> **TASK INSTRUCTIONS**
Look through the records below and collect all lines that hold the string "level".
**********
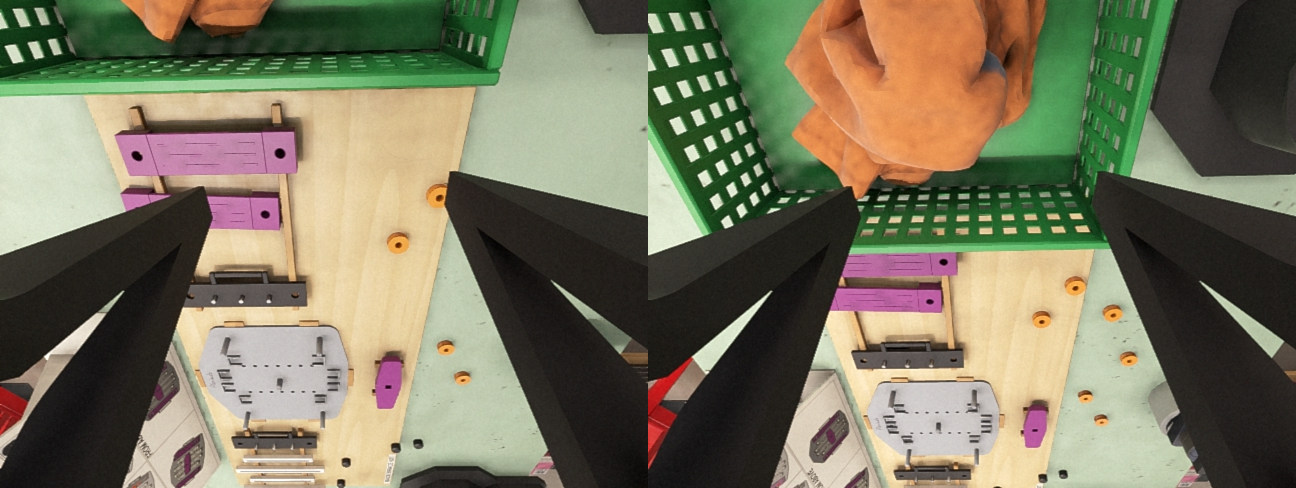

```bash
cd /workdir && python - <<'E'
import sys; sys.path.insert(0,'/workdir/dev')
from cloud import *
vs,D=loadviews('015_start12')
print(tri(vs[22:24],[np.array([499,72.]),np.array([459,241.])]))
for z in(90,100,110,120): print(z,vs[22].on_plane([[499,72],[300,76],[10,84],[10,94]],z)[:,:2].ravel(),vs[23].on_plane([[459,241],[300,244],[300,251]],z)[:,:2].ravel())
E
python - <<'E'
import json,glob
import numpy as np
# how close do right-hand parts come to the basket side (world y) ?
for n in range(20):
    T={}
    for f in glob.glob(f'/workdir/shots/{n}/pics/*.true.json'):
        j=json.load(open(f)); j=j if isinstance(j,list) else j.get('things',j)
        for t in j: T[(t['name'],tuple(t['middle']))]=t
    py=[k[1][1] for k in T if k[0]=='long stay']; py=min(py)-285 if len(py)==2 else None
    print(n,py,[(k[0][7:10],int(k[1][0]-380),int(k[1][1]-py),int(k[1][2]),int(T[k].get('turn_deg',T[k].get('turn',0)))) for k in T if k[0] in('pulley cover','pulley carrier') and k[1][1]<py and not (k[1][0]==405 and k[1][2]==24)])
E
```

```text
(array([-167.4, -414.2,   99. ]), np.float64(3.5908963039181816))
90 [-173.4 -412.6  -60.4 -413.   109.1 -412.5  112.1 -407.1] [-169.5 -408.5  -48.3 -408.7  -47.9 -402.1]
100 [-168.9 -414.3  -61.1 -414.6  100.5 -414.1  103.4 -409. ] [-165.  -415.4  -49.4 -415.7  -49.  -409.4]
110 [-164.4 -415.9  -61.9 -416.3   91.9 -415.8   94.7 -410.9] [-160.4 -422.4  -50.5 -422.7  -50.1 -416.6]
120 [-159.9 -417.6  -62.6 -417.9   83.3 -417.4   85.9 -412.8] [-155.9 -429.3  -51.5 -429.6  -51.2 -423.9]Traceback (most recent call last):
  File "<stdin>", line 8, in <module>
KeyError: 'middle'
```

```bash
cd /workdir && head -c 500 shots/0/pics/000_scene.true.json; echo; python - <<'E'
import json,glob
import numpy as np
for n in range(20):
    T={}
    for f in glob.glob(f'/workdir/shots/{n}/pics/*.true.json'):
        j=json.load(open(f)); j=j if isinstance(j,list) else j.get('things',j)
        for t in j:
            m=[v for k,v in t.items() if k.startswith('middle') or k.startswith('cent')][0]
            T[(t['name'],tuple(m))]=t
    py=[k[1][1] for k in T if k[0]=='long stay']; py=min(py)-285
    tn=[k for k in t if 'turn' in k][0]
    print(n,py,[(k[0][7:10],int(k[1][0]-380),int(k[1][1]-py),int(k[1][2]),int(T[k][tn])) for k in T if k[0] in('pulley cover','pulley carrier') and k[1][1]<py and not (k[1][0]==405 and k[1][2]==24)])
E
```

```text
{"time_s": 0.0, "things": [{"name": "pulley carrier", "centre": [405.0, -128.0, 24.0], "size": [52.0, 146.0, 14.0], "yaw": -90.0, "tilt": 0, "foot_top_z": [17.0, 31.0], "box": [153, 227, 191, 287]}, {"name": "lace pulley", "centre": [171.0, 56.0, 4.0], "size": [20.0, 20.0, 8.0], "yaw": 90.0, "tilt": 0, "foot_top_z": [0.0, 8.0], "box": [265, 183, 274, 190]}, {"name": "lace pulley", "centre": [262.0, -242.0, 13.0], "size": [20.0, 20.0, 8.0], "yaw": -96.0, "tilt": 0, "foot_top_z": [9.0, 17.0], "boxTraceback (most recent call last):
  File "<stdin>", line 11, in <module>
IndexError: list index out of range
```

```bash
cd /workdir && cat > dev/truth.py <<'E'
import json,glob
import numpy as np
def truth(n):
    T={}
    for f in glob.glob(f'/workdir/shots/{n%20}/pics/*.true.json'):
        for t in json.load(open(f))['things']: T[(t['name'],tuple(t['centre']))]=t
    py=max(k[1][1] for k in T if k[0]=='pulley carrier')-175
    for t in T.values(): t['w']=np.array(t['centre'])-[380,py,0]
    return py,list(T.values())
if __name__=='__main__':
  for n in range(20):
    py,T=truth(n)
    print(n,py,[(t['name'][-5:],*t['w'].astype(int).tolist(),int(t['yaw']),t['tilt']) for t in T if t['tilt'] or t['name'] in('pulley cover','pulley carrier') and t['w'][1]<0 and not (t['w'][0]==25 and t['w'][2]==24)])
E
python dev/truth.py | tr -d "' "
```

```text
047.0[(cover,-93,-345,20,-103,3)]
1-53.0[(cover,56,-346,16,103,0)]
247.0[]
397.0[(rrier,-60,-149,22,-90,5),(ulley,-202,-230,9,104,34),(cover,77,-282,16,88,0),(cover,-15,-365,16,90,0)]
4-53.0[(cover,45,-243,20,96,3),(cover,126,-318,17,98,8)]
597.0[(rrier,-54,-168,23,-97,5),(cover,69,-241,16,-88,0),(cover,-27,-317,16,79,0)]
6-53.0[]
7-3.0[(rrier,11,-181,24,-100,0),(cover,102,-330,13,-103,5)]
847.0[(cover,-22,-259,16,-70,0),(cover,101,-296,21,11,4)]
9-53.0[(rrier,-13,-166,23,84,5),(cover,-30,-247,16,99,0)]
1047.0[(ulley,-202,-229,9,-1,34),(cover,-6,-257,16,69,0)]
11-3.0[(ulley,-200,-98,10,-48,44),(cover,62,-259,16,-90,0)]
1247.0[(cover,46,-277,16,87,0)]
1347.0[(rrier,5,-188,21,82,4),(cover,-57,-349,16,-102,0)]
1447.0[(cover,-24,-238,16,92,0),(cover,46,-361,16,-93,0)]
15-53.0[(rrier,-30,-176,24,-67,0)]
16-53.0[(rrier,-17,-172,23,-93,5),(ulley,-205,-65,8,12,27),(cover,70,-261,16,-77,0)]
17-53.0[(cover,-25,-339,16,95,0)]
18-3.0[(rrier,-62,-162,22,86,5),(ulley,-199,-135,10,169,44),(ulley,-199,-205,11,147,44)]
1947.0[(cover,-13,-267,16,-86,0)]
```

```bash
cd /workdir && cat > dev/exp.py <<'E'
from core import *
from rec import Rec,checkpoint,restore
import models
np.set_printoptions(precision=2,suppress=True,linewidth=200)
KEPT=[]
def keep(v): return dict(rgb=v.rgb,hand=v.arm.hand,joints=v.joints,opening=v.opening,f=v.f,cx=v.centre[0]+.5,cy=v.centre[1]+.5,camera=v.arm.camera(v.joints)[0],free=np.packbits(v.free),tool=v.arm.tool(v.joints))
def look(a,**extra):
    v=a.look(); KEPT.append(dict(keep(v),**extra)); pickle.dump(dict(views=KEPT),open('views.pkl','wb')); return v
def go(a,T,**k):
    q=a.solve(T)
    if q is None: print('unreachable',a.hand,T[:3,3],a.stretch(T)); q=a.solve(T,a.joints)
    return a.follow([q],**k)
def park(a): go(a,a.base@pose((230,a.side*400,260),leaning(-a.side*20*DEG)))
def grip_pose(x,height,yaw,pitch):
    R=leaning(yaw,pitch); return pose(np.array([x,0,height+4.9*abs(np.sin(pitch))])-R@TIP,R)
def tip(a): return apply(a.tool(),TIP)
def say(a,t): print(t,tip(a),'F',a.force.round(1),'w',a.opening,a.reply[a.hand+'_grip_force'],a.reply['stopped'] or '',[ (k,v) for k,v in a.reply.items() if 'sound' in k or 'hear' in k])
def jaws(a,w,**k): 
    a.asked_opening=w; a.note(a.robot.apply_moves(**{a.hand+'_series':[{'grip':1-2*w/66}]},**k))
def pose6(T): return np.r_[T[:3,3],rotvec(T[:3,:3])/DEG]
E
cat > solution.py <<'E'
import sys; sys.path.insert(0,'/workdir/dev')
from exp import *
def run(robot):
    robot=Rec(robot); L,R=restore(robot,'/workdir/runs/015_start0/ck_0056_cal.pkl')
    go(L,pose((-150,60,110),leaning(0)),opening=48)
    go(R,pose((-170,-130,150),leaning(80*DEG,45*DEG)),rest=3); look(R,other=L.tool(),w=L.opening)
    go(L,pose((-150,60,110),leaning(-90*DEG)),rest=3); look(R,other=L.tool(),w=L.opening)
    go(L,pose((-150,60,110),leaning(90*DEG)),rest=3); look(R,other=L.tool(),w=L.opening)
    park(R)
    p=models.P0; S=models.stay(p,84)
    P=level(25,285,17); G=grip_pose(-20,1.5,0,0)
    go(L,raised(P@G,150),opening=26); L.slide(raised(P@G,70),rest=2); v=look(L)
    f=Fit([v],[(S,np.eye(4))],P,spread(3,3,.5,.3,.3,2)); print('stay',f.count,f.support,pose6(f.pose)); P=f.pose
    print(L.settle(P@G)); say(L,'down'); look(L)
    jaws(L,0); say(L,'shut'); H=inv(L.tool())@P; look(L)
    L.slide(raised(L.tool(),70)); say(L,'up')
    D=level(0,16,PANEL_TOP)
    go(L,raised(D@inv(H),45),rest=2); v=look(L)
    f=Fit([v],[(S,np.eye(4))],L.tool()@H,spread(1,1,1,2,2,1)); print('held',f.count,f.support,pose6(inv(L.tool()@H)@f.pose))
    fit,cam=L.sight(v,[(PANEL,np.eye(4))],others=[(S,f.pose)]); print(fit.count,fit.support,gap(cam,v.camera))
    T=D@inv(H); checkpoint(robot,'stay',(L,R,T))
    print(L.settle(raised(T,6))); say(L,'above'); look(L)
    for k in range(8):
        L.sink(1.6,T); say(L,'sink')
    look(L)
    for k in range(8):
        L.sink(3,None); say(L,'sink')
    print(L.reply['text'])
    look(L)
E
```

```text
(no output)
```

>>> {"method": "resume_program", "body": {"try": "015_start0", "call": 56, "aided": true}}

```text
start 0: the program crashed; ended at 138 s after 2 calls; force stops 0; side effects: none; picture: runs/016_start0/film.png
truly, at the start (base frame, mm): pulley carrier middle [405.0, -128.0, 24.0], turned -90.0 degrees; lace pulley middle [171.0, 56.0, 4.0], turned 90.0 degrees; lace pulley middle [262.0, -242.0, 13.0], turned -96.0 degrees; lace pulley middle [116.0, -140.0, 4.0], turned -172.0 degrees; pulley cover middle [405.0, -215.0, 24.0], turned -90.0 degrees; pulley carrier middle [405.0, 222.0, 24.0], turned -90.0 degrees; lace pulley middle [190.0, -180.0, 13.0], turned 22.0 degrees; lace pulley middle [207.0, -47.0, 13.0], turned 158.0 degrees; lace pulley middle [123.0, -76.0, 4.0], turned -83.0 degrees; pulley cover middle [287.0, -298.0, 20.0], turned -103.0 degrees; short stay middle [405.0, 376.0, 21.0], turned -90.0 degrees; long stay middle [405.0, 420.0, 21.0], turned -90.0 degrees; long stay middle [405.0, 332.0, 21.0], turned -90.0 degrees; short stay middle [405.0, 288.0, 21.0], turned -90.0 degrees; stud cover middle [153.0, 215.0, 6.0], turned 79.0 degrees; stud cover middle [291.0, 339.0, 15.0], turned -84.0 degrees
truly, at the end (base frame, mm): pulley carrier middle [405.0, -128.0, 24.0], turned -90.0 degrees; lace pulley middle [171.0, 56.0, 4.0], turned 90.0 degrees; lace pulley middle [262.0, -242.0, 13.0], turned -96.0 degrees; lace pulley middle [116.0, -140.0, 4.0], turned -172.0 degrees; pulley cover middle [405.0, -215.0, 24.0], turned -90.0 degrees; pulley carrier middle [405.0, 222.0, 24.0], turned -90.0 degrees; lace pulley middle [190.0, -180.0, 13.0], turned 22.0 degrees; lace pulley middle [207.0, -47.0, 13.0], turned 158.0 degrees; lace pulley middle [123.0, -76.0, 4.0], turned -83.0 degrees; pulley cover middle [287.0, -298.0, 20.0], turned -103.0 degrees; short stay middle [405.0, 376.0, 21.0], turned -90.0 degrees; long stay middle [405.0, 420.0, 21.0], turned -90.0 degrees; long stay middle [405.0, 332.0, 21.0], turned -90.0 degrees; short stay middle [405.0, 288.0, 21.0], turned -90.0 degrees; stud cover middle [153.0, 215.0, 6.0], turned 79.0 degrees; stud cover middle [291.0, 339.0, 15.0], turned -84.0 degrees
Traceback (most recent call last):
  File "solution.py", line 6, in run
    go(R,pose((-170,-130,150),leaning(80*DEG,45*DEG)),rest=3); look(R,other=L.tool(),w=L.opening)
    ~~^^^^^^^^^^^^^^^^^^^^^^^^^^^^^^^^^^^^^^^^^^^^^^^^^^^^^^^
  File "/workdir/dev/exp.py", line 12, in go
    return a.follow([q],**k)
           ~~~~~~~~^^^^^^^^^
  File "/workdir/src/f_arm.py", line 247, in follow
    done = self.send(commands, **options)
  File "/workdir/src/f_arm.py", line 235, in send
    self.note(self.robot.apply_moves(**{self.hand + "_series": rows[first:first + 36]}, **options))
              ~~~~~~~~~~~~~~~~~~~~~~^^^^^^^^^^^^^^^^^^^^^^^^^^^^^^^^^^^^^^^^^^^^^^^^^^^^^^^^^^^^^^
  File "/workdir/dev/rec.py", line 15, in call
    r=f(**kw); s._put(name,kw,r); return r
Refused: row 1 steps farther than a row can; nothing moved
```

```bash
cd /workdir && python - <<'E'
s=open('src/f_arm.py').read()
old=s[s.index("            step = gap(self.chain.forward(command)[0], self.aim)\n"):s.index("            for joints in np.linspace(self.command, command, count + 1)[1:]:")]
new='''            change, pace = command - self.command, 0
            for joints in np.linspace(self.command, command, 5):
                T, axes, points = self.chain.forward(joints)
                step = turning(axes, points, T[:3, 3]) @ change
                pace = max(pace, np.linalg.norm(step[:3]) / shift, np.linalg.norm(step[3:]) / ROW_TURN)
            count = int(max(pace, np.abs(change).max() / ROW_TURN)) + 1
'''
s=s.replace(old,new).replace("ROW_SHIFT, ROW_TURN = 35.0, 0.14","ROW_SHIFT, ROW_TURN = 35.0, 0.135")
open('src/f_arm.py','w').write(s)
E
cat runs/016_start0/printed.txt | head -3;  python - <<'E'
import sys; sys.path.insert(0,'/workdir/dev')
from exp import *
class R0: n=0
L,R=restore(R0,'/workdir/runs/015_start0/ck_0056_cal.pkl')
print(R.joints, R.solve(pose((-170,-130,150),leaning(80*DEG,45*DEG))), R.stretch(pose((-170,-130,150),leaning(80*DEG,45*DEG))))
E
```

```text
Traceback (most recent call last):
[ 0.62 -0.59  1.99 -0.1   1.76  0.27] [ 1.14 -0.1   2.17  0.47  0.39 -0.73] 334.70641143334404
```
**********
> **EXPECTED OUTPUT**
    P=level(25,285,17); G=grip_pose(-20,1.5,0,0)
    D=level(0,16,PANEL_TOP)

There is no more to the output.